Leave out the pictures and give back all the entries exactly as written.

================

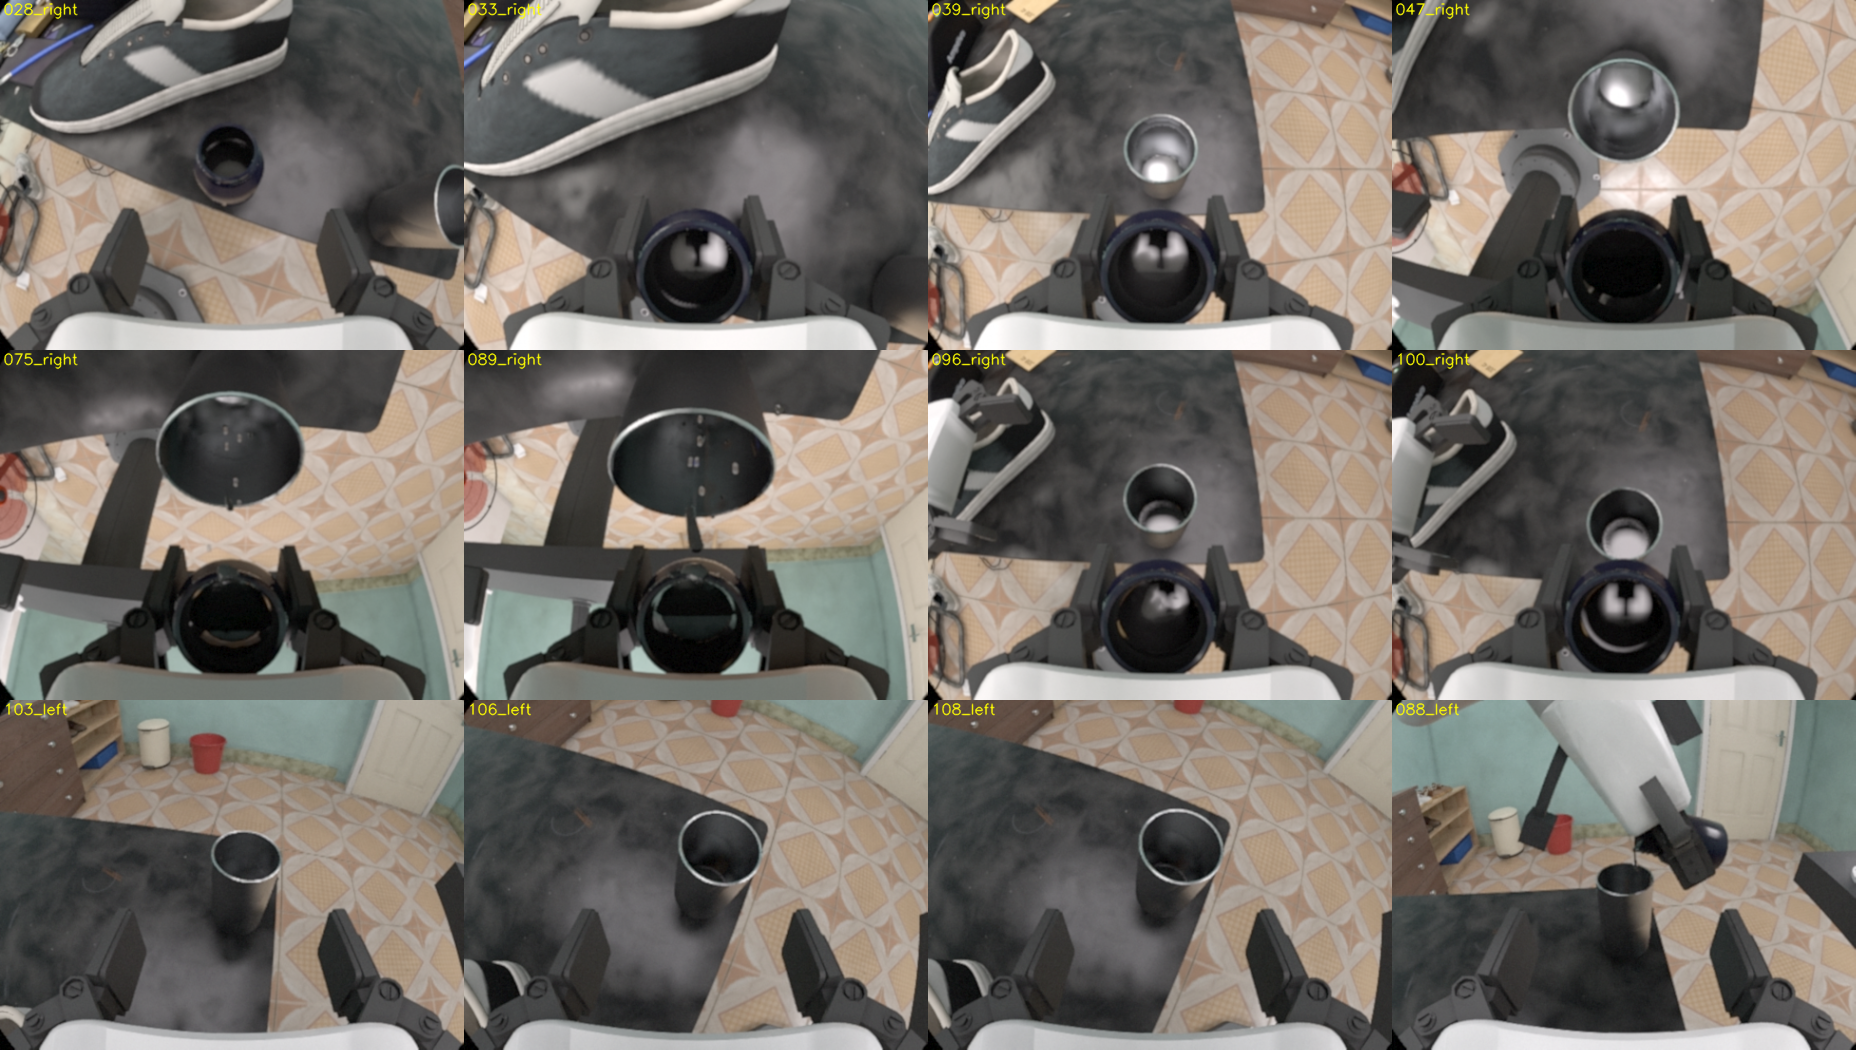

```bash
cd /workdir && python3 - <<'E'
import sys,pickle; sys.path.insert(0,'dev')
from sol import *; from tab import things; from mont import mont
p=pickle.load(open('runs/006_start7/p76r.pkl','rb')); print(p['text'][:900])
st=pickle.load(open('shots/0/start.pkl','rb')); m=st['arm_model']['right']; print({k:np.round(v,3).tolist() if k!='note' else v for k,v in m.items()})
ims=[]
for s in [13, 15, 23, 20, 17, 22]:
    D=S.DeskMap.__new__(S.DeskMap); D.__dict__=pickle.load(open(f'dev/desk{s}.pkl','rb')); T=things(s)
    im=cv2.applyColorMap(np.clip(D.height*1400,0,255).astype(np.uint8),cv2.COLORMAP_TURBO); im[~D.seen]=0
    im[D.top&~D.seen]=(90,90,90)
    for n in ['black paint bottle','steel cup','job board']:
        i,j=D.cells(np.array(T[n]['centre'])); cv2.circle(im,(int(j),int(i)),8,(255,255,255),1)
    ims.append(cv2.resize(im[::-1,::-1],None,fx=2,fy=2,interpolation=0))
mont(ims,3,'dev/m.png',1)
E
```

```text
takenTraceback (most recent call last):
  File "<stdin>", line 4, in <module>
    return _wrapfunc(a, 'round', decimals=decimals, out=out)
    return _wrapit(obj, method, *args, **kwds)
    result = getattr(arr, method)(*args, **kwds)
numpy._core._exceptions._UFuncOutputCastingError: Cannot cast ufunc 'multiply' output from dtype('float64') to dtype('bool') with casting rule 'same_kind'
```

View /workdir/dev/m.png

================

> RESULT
```bash
cd /workdir && python3 - <<'E'
import sys,pickle; sys.path.insert(0,'dev')
from sol import *; from tab import things; from mont import mont
p=pickle.load(open('runs/006_start7/p76r.pkl','rb')); print(p['text'][:900])
st=pickle.load(open('shots/0/start.pkl','rb')); m=st['arm_model']['right']; print({k:np.round(v,3).tolist() if k!='note' else v for k,v in m.items()})
ims=[]
for s in [13, 15, 23, 20, 17, 22]:
    D=S.DeskMap.__new__(S.DeskMap); D.__dict__=pickle.load(open(f'dev/desk{s}.pkl','rb')); T=things(s)
    im=cv2.applyColorMap(np.clip(D.height*1400,0,255).astype(np.uint8),cv2.COLORMAP_TURBO); im[~D.seen]=0
    im[D.top&~D.seen]=(90,90,90)
    for n in ['black paint bottle','steel cup','job board']:
        i,j=D.cells(np.array(T[n]['centre'])); cv2.circle(im,(int(j),int(i)),8,(255,255,255),1)
    ims.append(cv2.resize(im[::-1,::-1],None,fx=2,fy=2,interpolation=0))
mont(ims,3,'dev/m.png',1)
E
```

```text
takenTraceback (most recent call last):
  File "<stdin>", line 4, in <module>
    return _wrapfunc(a, 'round', decimals=decimals, out=out)
    return _wrapit(obj, method, *args, **kwds)
    result = getattr(arr, method)(*args, **kwds)
numpy._core._exceptions._UFuncOutputCastingError: Cannot cast ufunc 'multiply' output from dtype('float64') to dtype('bool') with casting rule 'same_kind'
```

View /workdir/dev/m.png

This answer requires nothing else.